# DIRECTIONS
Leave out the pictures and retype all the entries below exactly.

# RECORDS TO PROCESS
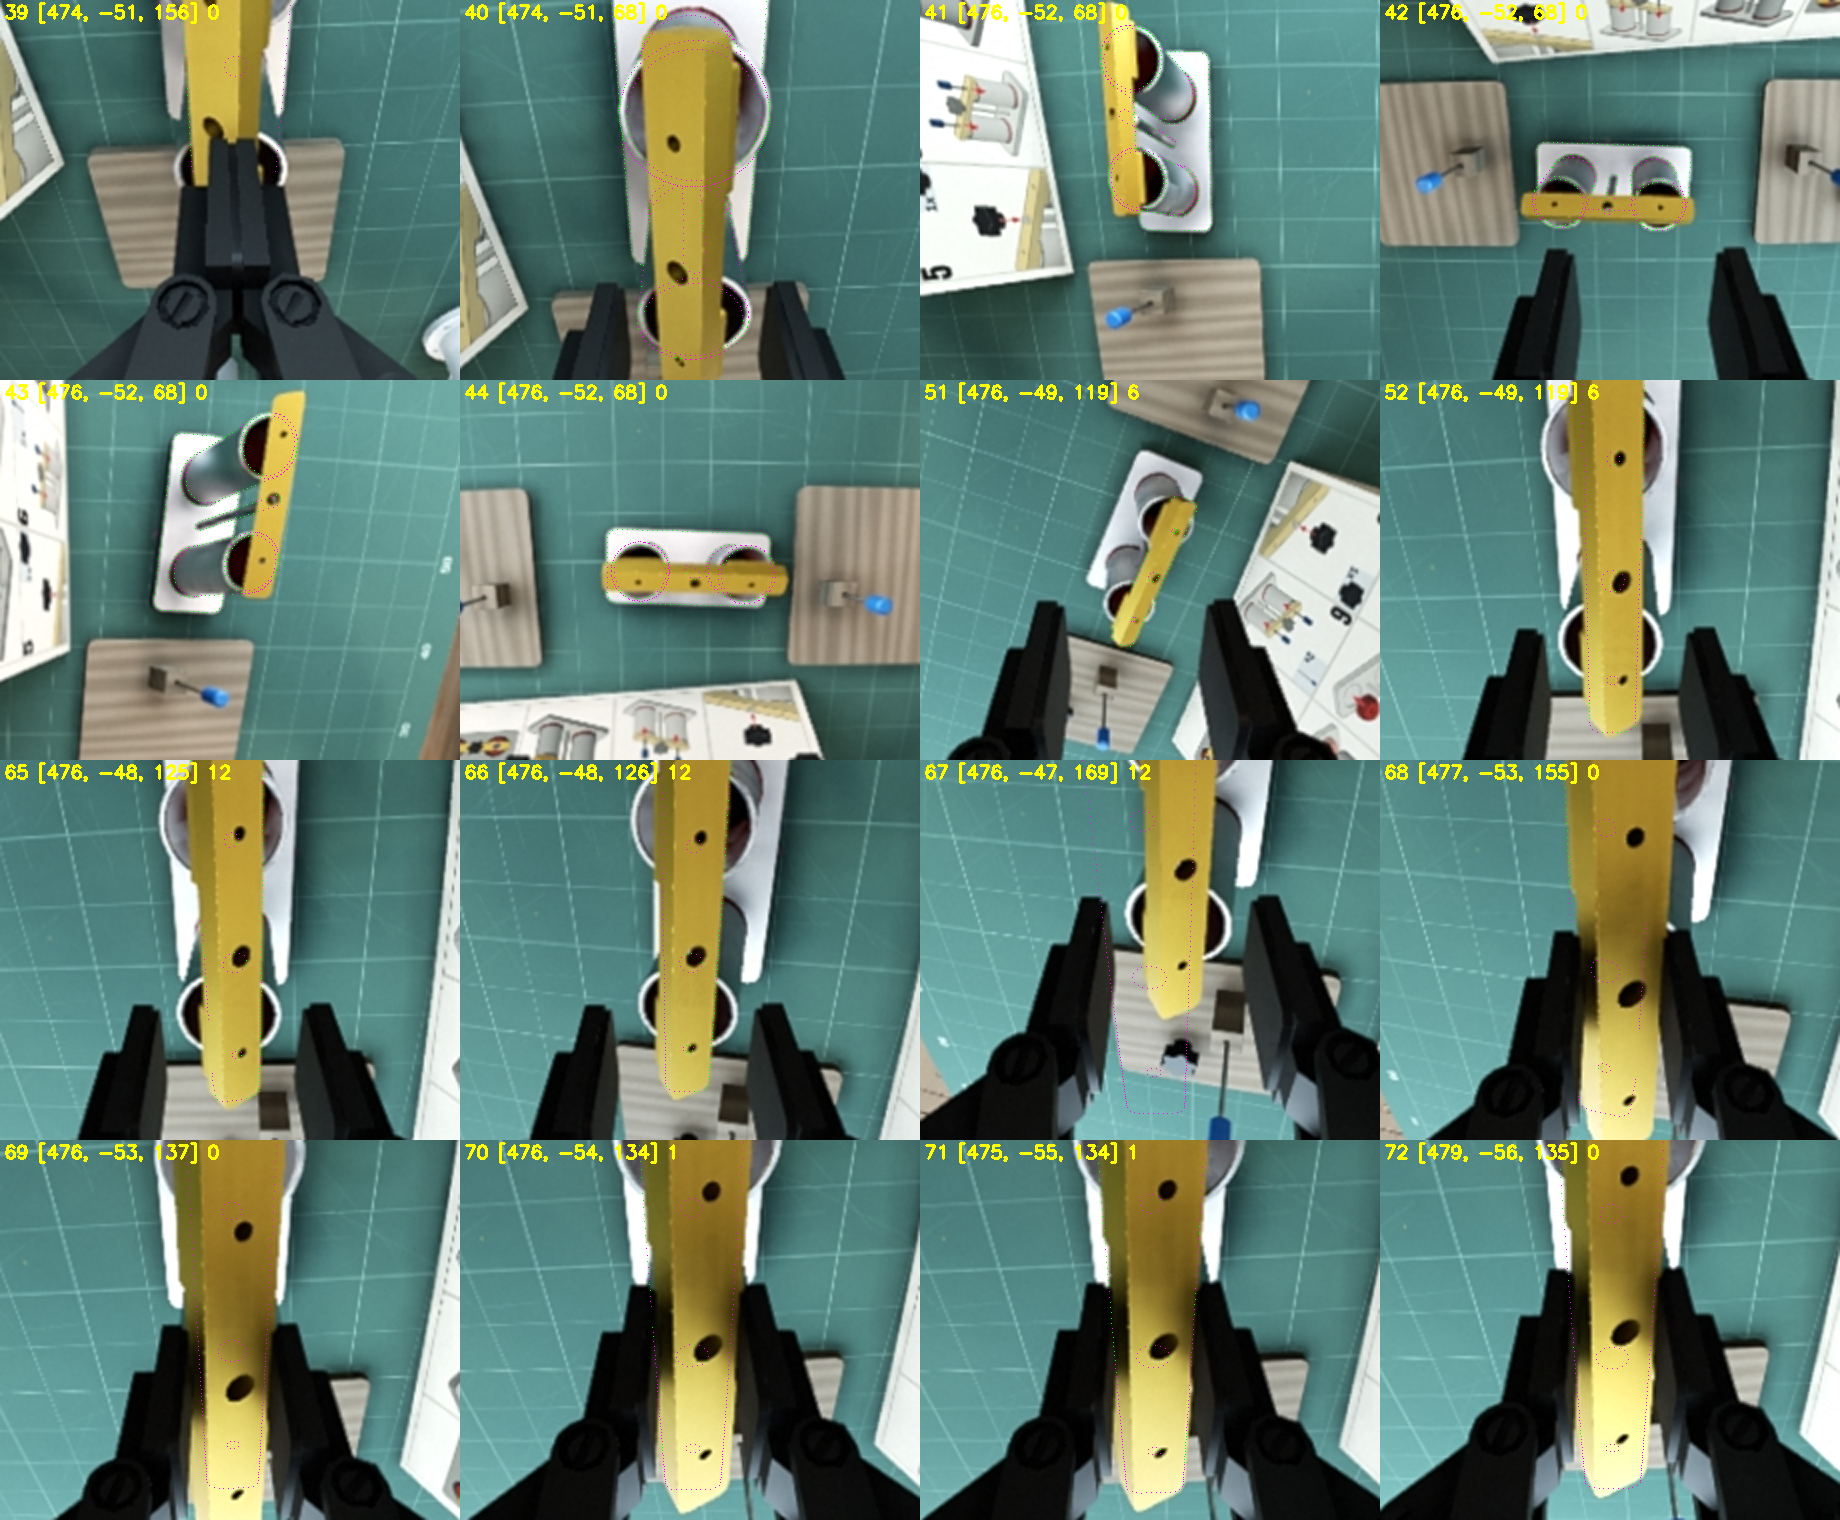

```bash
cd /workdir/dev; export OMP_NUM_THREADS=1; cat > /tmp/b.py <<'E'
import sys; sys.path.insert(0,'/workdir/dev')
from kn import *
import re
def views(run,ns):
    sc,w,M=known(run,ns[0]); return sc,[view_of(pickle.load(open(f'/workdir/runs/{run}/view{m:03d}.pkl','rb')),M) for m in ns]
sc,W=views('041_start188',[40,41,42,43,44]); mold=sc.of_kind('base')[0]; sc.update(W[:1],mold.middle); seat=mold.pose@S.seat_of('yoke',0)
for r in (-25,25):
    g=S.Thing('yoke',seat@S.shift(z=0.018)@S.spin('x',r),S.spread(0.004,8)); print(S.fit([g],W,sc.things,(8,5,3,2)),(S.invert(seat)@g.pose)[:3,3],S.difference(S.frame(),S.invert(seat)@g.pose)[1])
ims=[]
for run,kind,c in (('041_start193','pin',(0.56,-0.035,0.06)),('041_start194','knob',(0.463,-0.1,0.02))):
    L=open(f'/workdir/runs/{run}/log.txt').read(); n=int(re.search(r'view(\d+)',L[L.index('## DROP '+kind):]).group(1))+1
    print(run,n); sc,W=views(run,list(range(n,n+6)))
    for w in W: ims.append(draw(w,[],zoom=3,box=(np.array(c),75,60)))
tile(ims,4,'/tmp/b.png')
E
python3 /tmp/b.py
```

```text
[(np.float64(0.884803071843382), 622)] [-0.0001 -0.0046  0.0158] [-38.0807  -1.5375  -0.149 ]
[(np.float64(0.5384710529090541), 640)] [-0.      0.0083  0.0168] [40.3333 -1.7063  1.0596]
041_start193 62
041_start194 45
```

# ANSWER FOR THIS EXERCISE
```bash
cd /workdir/dev; export OMP_NUM_THREADS=1; cat > /tmp/b.py <<'E'
import sys; sys.path.insert(0,'/workdir/dev')
from kn import *
import re
def views(run,ns):
    sc,w,M=known(run,ns[0]); return sc,[view_of(pickle.load(open(f'/workdir/runs/{run}/view{m:03d}.pkl','rb')),M) for m in ns]
sc,W=views('041_start188',[40,41,42,43,44]); mold=sc.of_kind('base')[0]; sc.update(W[:1],mold.middle); seat=mold.pose@S.seat_of('yoke',0)
for r in (-25,25):
    g=S.Thing('yoke',seat@S.shift(z=0.018)@S.spin('x',r),S.spread(0.004,8)); print(S.fit([g],W,sc.things,(8,5,3,2)),(S.invert(seat)@g.pose)[:3,3],S.difference(S.frame(),S.invert(seat)@g.pose)[1])
ims=[]
for run,kind,c in (('041_start193','pin',(0.56,-0.035,0.06)),('041_start194','knob',(0.463,-0.1,0.02))):
    L=open(f'/workdir/runs/{run}/log.txt').read(); n=int(re.search(r'view(\d+)',L[L.index('## DROP '+kind):]).group(1))+1
    print(run,n); sc,W=views(run,list(range(n,n+6)))
    for w in W: ims.append(draw(w,[],zoom=3,box=(np.array(c),75,60)))
tile(ims,4,'/tmp/b.png')
E
python3 /tmp/b.py
```

```text
[(np.float64(0.884803071843382), 622)] [-0.0001 -0.0046  0.0158] [-38.0807  -1.5375  -0.149 ]
[(np.float64(0.5384710529090541), 640)] [-0.      0.0083  0.0168] [40.3333 -1.7063  1.0596]
041_start193 62
041_start194 45
```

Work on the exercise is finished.